Bud Light Seltzer is also hooking up with professional athletes by hosting a Charity Royale Call of Duty tournament consisting of six teams of four athletes from the MLB, NFL, NHL, Women’s Soccer, and the NBA. The round-robin style tournament will be hosted on Bud Light’s Twitch channel from every Tuesday, Thursday, and Sunday night at 9:00 pm (EST) until May 7. The first place winner will receive a $50,000 donation to a charity of their choice, second place a $25,000 donation, and all other players $15,000 for a total of $500,000 to benefit “those helping on the frontlines and affected by the current climate.”

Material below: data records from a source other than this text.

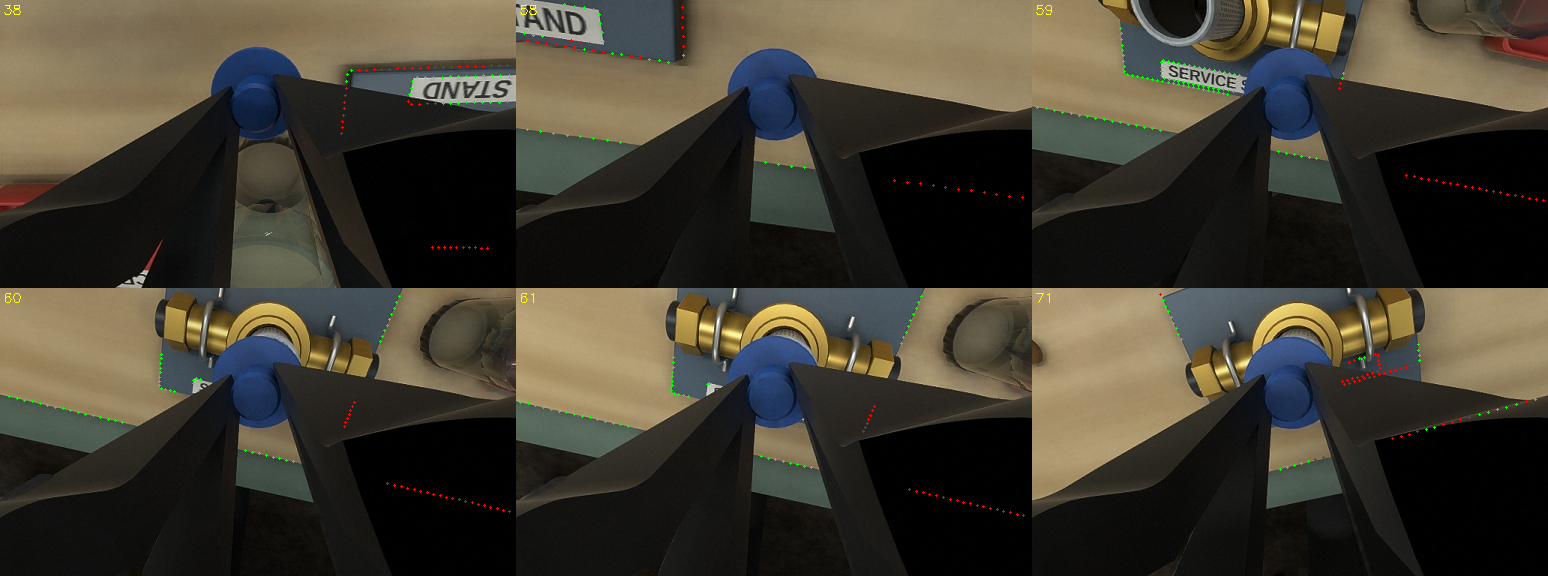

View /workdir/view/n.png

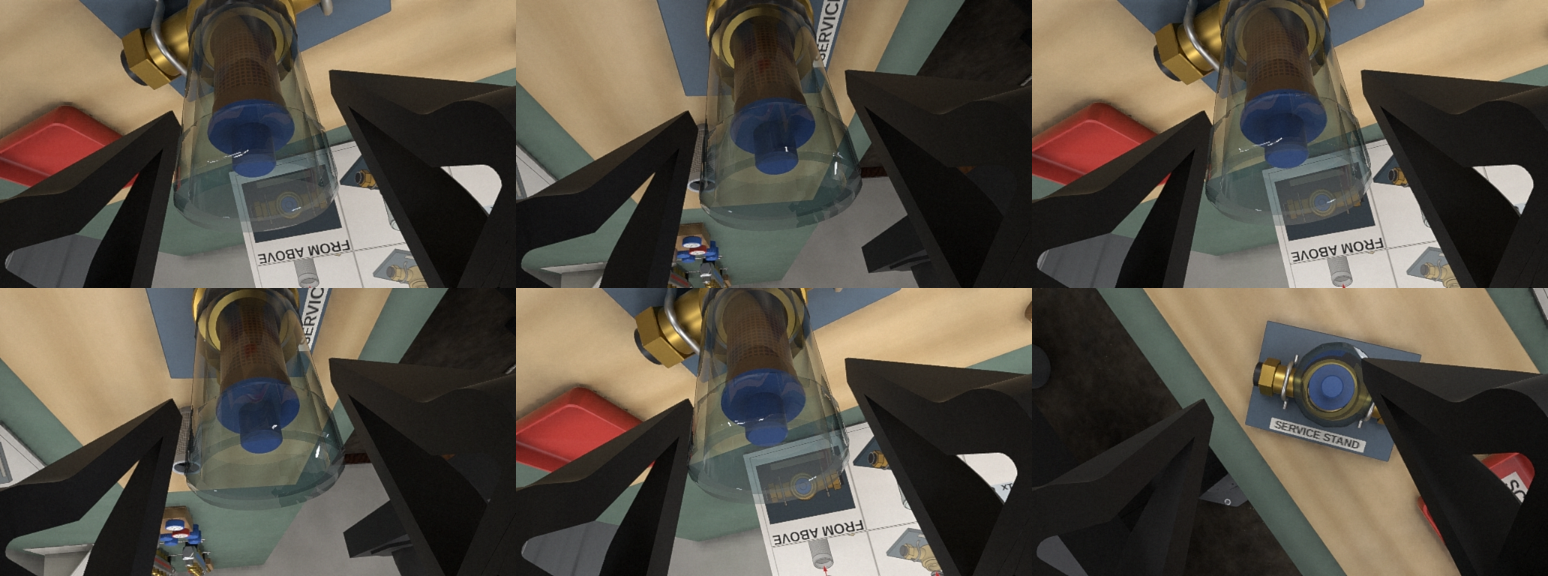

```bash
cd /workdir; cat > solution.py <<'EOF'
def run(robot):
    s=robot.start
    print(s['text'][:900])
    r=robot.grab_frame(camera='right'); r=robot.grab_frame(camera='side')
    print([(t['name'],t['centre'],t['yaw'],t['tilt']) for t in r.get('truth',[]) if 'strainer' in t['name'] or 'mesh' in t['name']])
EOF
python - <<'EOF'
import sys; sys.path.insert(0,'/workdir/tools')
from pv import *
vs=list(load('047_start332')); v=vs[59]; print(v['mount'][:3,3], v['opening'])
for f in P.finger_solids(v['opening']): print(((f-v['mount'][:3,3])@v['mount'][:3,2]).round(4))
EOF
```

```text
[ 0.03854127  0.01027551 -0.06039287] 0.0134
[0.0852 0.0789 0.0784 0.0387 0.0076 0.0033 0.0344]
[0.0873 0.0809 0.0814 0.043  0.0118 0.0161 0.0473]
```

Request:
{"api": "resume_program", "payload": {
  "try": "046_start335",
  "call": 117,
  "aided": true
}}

Then Mich Ultra is hoping to get people up and moving with their MOVEMENT by Michelob ULTRA Live workout series. The workout sessions will be hosted by “top trainers and private gym owners from around the country who have been impacted by COVID-19,” and will feature a couple of celebrity guests per session (the last session featured Grammy-nominated DJ Steve Aoki). Funds for the trainers will be raised through a “virtual tip jar,” filled by participants logging in, and a dollar for dollar match from Mich Ultra and their partner Optimum Nutrition up to $7,500 each week.  Workouts will be streamed at 6:00 pm EST every Thursday night.

CLARIFICATION: While the original White Claw Variety Pack sat as the third-highest selling SKU in the data we shared yesterday from IRI’s multi-outlet and convenience channel for the week ending April 12; the original Variety pack from White Claw was indeed the highest selling SKU during the week when you look at the broader IRI scan data from MULC plus liquor. The original variety pack posted $16.7 million in sales during the week, while Corona 12-pack bottles raked in $16.6 million, and Bud Light 24-pack cans brought in $16 million.

Until tomorrow,

Harry, Jenn and Jordan

“The great thing in this world is not so much where you stand, as in what direction you are moving.” – Oliver Wendell Holmes

———- Sell Day Calendar ———-

Today’s Sell Day: 17

Sell days this month: 22

Sell days this month last year: 22

This month ends on a: Thurs.

This month last year ended on a: Tues.